Self-Ensemble Protection: Training Checkpoints Are Good Data Protectors
Sizhe Chen, Geng Yuan, Xinwen Cheng, Yifan Gong, Minghai Qin, Yanzhi, Wang, Xiaolin Huang

TL;DR
This paper introduces Self-Ensemble Protection (SEP), a novel method that uses model checkpoints' gradients to generate imperceptible perturbations, effectively protecting data from being used to train high-performance models.
Contribution
The paper proposes a new data protection method, SEP, leveraging checkpoints' gradients to create robust, imperceptible perturbations that hinder model training on protected data.
Findings
SEP achieves state-of-the-art protection performance.
Perturbations significantly reduce model accuracy on protected data.

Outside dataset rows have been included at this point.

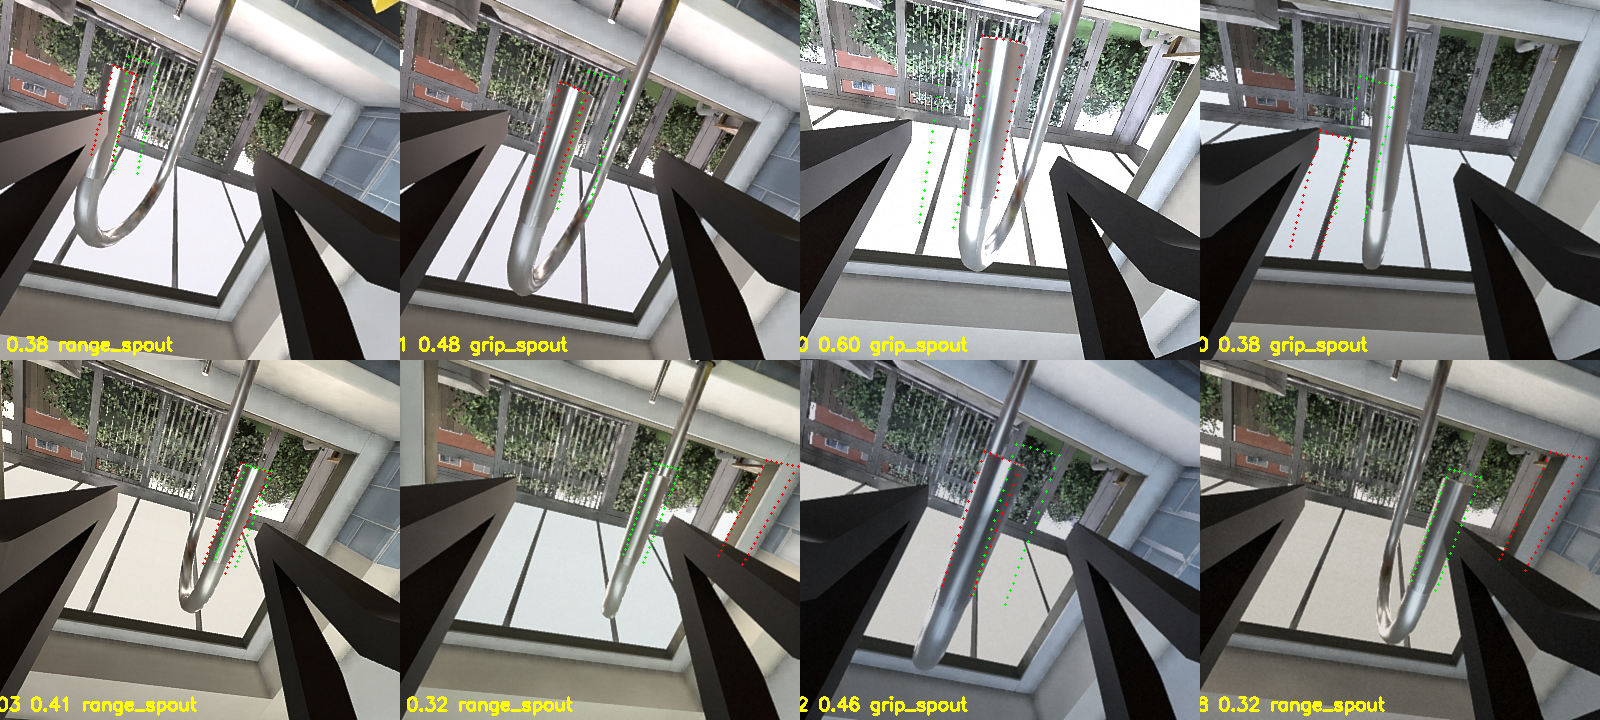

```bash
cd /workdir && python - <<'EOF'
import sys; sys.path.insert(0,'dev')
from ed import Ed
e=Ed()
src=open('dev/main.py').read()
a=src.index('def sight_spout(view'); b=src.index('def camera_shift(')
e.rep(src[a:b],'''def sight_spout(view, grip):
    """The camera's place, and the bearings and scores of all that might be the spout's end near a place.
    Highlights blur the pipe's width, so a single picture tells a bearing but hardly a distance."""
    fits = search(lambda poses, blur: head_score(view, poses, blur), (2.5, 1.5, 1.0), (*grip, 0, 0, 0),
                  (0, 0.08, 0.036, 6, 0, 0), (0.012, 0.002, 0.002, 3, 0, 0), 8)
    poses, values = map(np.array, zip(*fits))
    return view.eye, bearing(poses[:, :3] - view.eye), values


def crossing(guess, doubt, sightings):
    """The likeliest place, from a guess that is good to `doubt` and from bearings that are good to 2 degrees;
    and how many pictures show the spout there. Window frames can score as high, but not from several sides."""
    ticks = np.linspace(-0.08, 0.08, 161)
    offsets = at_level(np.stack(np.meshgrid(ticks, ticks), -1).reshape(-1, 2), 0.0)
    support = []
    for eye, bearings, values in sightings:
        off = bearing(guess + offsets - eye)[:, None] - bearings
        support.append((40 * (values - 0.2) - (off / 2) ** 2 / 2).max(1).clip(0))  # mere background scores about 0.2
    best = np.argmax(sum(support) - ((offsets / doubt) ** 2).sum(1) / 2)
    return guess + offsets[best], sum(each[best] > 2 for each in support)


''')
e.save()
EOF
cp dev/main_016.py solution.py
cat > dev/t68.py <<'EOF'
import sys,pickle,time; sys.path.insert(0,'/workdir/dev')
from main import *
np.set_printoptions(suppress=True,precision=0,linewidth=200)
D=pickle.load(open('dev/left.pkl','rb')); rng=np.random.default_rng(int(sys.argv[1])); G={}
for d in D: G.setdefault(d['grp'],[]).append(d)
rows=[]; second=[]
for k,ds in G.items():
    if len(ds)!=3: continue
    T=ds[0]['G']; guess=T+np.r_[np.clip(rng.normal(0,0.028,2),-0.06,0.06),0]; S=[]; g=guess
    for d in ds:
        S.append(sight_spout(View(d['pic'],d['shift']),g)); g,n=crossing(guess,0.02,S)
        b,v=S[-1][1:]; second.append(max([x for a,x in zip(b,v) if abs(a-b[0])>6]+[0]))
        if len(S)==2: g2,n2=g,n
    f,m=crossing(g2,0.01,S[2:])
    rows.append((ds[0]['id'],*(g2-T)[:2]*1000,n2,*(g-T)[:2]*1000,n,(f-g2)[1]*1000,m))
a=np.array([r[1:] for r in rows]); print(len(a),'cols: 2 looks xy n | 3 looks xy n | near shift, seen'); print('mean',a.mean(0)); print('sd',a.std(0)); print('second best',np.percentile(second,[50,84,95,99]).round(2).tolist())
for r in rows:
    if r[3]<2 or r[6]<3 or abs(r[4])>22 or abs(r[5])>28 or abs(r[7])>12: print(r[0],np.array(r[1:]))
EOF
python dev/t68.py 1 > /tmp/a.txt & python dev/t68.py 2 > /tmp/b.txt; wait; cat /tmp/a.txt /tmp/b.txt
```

Checkpoints' gradients are diverse, enabling effective ensemble-based protection.
Abstract
As data becomes increasingly vital, a company would be very cautious about releasing data, because the competitors could use it to train high-performance models, thereby posing a tremendous threat to the company's commercial competence. To prevent training good models on the data, we could add imperceptible perturbations to it. Since such perturbations aim at hurting the entire training process, they should reflect the vulnerability of DNN training, rather than that of a single model. Based on this new idea, we seek perturbed examples that are always unrecognized (never correctly classified) in training. In this paper, we uncover them by model checkpoints' gradients, forming the proposed self-ensemble protection (SEP), which is very effective because (1) learning on examples ignored during normal training tends to yield DNNs ignoring normal examples; (2) checkpoints' cross-model…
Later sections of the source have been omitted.